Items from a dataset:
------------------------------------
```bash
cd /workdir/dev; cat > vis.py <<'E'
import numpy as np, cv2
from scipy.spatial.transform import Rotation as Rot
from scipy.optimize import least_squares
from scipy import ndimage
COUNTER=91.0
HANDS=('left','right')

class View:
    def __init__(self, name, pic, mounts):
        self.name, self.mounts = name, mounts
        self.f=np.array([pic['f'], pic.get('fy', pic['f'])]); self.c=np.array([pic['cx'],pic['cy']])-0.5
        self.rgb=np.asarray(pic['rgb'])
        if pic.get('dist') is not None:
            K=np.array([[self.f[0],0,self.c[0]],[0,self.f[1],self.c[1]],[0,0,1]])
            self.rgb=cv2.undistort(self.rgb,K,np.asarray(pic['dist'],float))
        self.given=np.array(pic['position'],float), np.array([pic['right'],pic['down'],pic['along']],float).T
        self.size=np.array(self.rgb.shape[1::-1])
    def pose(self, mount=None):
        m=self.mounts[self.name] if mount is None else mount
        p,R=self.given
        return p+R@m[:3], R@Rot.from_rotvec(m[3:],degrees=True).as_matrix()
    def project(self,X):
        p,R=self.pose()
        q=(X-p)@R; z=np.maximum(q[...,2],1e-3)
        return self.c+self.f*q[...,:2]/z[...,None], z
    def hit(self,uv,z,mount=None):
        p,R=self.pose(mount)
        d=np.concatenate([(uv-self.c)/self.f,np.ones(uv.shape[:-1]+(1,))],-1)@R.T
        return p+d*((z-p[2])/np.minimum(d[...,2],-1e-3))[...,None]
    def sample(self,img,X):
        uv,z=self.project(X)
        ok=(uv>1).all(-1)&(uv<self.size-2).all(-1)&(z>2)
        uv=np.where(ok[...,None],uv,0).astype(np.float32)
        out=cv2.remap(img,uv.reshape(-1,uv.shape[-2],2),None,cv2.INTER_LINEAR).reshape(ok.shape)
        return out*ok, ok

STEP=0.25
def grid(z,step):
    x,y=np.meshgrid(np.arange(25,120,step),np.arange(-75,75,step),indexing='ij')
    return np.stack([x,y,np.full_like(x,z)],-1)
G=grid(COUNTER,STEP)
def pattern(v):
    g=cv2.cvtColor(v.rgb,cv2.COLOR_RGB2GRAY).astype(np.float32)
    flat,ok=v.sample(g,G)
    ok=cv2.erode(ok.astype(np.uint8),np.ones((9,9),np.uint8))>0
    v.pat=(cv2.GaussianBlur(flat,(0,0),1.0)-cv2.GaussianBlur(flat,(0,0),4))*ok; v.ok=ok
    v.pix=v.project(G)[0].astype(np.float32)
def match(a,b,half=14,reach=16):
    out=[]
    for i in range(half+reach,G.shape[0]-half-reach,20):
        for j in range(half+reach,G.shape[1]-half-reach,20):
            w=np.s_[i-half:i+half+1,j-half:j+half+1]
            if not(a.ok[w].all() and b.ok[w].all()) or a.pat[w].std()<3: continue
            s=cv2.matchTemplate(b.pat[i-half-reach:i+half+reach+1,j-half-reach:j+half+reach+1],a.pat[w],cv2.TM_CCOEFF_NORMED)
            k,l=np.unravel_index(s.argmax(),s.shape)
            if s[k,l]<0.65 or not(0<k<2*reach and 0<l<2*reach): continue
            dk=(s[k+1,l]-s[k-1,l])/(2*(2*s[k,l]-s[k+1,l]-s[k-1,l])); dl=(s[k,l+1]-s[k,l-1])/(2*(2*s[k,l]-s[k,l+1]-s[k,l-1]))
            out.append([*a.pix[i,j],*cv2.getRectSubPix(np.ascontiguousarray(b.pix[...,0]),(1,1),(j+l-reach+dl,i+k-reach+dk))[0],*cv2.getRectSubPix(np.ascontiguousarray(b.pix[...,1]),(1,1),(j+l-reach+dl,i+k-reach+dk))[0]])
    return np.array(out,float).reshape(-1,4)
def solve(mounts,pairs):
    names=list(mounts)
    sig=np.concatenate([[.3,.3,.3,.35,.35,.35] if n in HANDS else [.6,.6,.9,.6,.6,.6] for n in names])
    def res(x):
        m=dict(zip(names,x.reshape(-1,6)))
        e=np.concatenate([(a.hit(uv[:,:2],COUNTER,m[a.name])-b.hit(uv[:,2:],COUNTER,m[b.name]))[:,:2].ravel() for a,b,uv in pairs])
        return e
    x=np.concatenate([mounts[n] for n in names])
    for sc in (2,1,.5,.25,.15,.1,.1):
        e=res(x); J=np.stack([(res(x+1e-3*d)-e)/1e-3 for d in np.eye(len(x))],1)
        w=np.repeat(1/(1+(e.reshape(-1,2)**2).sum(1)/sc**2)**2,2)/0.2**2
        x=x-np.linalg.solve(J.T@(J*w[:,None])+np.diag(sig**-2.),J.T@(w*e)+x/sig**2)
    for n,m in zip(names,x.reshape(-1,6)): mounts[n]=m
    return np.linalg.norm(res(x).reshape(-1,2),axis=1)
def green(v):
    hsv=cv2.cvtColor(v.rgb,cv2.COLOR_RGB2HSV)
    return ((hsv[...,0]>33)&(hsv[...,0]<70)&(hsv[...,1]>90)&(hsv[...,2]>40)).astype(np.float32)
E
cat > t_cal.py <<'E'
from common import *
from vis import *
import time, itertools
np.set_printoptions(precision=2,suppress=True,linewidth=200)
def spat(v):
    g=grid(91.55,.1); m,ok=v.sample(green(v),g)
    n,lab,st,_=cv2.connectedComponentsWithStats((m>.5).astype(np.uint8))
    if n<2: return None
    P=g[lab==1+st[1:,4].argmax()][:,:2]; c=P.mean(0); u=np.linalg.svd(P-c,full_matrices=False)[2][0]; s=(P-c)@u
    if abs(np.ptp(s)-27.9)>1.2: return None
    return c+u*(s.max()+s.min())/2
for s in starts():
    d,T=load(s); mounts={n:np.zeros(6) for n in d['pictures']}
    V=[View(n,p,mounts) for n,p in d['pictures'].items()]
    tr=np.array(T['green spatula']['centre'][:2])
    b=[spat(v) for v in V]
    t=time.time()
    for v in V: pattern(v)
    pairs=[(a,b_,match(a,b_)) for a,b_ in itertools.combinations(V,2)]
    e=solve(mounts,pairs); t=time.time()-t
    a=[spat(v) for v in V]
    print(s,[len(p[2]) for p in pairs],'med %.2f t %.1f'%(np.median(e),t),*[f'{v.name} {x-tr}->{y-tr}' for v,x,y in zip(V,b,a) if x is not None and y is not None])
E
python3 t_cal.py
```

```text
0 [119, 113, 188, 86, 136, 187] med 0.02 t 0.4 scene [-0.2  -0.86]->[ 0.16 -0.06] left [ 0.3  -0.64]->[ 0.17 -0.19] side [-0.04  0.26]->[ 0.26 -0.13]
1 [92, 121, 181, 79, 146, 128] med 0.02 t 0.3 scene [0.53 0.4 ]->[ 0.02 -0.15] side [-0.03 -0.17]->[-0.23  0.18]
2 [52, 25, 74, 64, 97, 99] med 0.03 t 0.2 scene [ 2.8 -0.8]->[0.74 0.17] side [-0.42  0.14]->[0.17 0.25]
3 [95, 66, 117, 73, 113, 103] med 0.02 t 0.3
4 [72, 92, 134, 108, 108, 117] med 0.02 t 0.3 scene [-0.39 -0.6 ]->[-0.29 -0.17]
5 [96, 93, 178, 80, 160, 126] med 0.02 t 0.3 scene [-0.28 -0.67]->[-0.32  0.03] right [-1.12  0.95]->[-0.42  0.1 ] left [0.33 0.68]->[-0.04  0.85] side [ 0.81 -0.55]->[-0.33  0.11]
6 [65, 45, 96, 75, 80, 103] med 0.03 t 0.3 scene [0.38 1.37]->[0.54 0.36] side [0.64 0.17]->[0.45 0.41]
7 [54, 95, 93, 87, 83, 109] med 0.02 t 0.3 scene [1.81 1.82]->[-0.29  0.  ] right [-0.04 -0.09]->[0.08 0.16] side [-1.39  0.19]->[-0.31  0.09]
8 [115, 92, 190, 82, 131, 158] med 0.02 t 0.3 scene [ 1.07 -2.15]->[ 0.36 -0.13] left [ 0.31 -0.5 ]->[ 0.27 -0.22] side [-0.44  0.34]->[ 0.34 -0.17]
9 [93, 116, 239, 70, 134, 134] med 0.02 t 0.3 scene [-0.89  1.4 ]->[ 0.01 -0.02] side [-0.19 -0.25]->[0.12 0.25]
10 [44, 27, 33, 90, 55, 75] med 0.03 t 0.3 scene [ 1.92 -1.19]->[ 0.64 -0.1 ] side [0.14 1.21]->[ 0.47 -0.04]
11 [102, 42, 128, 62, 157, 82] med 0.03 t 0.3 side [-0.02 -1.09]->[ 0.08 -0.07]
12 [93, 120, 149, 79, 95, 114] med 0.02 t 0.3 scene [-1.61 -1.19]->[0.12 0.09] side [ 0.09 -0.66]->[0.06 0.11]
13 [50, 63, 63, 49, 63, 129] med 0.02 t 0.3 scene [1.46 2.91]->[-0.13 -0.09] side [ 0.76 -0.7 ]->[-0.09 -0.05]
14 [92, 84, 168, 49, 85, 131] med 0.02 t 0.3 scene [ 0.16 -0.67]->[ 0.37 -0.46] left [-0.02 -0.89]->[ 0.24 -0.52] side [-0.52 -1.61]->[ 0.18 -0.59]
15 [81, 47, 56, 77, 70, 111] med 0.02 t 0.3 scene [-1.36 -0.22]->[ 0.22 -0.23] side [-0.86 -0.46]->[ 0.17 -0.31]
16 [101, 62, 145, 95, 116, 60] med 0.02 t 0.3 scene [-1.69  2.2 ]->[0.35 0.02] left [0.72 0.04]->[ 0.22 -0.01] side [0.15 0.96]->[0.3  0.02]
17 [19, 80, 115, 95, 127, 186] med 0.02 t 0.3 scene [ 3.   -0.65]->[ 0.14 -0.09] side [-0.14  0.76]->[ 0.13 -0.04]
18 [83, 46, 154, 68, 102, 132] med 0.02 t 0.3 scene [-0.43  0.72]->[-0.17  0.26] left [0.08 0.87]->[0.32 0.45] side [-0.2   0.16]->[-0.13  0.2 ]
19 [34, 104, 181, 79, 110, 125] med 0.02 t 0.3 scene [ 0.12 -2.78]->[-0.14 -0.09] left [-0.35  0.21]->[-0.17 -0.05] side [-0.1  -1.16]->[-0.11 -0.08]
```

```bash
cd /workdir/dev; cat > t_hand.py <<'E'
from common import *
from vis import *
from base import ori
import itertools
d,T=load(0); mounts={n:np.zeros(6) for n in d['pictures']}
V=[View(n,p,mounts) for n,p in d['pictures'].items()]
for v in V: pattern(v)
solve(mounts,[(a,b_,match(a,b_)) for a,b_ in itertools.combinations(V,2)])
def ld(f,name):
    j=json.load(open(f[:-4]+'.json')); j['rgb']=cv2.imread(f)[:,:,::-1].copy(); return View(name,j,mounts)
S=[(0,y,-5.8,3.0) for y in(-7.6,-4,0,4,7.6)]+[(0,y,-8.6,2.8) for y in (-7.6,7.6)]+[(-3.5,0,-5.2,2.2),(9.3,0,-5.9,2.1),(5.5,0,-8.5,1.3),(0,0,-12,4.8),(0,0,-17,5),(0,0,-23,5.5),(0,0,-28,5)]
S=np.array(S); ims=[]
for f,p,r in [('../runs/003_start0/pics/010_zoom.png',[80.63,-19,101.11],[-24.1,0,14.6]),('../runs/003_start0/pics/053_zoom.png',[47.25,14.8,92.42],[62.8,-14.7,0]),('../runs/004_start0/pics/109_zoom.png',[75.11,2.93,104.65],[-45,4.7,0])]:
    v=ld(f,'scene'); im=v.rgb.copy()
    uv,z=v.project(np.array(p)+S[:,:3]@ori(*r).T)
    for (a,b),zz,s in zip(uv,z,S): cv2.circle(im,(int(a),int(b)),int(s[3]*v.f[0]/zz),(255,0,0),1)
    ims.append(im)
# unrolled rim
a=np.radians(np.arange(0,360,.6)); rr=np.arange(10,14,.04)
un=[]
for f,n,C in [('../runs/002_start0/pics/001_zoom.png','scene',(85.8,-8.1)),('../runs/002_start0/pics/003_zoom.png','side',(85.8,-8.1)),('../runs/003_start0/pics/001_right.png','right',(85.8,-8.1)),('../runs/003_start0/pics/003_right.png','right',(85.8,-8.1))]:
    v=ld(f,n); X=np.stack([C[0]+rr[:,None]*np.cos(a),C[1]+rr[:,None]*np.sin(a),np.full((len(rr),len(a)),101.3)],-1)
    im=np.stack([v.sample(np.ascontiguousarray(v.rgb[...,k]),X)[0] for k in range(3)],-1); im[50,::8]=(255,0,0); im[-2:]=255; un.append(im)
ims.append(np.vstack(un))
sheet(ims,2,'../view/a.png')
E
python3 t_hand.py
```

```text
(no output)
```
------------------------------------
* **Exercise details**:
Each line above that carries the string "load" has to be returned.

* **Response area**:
    d,T=load(s); mounts={n:np.zeros(6) for n in d['pictures']}
d,T=load(0); mounts={n:np.zeros(6) for n in d['pictures']}
    j=json.load(open(f[:-4]+'.json')); j['rgb']=cv2.imread(f)[:,:,::-1].copy(); return View(name,j,mounts)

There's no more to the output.